GUEST COMMENTARY: The Coming Currency Crisis

By Pat McGeehan

Freedom lies at its darkest hour not by threat of sword, but by threat of poverty. And our country’s impoverished condition continues. The American Republic is dying. Our nation is bankrupt. This is no longer a Republican or Democrat “issue”—it’s just a “math” issue. Tomorrow, if the entire federal government was eliminated—including the US Military—we could still not afford to pay for Medicare, Medicaid, and Social Security. We would still run a budget deficit. These three bloated programs and we can’t foot the bill. For anyone not yet paying attention, this sobering predicament is your wake up call.

Furthermore, despite what you may hear to the contrary, the economic depression still lingers. It will get worse. To examine what this means to your future, we must examine the cause of our economic downturns and how it is bankrupting our society.

The source does not rest with “Wall Street greed” or a shortage of consumer spending. The real cause of our economic roller coaster ride stems from an opaque institution known as the Federal Reserve. This quasi-government creature not only orchestrates the “booms” and “busts” we are familiar with, but it also makes possible our colossal national debt. While our country’s central bank may not seem very significant to your daily life, it’s crucial Americans begin to pay more attention.

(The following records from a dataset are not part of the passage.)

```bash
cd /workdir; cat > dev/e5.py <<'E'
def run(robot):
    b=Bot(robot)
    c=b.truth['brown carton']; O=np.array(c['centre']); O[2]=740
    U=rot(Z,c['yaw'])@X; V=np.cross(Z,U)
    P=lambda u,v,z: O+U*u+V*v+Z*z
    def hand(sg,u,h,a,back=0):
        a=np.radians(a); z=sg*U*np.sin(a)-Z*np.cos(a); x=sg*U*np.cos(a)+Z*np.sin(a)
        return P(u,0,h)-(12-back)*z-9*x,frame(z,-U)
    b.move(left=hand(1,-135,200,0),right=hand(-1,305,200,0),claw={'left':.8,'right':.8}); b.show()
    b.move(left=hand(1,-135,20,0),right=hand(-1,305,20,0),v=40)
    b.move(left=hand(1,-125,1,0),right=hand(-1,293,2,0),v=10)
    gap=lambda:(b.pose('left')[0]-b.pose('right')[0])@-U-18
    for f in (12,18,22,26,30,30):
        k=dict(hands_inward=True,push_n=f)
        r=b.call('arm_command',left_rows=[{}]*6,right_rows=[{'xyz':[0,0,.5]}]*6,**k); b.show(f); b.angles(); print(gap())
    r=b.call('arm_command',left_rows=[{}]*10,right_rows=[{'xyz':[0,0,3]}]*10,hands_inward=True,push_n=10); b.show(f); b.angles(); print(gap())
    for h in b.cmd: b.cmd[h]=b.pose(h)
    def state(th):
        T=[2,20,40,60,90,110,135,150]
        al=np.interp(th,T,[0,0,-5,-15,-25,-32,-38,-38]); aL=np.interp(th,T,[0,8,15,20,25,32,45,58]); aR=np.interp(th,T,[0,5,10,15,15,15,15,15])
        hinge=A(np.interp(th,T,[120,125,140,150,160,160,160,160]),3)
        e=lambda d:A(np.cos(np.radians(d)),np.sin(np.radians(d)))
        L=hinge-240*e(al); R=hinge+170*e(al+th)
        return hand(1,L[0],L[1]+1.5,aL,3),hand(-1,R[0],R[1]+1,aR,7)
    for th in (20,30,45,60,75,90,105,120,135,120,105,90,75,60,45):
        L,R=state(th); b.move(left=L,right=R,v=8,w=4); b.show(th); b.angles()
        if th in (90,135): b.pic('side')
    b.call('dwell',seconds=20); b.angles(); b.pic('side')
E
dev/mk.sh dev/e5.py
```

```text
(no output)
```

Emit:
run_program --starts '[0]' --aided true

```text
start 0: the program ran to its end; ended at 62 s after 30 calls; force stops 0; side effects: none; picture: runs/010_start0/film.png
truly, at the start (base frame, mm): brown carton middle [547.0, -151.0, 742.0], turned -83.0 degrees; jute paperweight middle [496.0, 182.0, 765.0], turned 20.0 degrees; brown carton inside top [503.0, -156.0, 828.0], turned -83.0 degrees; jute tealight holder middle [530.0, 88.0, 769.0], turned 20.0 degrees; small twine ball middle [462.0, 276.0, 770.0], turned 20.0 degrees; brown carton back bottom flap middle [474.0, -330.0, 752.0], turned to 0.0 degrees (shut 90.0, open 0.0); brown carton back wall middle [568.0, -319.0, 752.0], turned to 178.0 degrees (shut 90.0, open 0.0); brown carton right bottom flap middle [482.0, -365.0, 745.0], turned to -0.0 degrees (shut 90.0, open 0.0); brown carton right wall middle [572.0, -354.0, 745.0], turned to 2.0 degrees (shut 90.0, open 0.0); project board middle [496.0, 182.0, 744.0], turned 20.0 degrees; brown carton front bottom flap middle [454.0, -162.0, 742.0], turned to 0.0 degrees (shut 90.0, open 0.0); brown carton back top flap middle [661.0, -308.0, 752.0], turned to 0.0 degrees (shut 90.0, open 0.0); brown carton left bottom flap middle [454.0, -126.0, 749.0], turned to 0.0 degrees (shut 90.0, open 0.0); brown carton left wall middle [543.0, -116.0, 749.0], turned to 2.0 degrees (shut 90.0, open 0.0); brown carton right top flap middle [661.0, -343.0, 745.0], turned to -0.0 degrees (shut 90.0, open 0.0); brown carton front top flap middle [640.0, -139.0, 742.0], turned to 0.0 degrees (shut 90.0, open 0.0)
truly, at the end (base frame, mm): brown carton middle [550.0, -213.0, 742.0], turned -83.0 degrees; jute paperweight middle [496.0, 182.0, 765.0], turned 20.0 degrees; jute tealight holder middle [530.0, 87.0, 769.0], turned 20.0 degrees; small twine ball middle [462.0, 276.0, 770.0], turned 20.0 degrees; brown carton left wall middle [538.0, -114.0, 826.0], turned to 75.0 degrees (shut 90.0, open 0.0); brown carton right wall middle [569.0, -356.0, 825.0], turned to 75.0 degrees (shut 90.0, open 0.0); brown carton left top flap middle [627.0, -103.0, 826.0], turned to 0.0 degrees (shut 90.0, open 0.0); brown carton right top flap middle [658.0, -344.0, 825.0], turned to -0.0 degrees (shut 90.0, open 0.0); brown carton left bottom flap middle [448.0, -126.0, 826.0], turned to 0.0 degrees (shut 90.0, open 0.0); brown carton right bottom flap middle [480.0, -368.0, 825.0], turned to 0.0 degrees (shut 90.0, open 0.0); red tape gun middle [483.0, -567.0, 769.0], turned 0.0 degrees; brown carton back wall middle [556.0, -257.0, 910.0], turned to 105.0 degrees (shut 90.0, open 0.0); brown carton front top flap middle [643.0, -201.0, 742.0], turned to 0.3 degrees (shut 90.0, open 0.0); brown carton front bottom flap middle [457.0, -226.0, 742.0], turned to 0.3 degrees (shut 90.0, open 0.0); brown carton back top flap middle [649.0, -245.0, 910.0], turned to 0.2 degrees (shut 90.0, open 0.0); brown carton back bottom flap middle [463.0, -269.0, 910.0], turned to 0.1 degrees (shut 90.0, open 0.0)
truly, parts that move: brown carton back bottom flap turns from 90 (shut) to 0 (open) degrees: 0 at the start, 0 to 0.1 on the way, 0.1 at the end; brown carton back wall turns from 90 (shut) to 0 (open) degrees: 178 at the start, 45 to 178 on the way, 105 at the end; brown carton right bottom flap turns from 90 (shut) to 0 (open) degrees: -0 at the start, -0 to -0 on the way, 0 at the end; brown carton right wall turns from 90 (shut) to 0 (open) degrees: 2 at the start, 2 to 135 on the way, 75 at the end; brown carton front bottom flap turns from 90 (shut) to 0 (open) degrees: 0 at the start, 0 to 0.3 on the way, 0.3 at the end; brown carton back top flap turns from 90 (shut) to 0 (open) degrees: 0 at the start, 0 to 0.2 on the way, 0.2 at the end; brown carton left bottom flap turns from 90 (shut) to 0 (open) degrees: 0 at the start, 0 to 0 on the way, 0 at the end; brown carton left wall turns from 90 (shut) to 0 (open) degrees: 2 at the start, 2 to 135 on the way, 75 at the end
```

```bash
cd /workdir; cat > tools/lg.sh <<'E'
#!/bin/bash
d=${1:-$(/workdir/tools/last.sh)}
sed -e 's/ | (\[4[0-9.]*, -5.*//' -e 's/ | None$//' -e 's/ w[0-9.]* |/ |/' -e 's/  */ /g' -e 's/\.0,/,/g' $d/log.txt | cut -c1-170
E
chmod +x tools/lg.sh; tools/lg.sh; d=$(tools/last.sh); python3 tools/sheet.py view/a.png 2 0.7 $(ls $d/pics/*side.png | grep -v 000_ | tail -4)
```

All of our past economic depressions or “busts” are caused because the Federal Reserve increases the nation’s supply of money. Though hidden through complex bureaucratic terminology, the process is really quite simple. To “stimulate” the economy, the Federal Reserve utilizes its money printing tools to artificially lower interest rates. IOU checks are written by the Fed to the nation’s largest and most politically-connected banks, and with a few keystrokes of the computer, money is created out of thin air. These big banks gain more cash on hand, profiting by having the privilege of being the first lender. Remember though, all this newly granted cash is counterfeit. These reserves represent zero new resources produced and saved from economic growth. However, by printing more money, the Federal Reserve gives the appearance that more resources are now available for investment, and so begins the boom. It should be noted, this counterfeiting bank cartel is purely a product of government. There is nothing “free market” about it.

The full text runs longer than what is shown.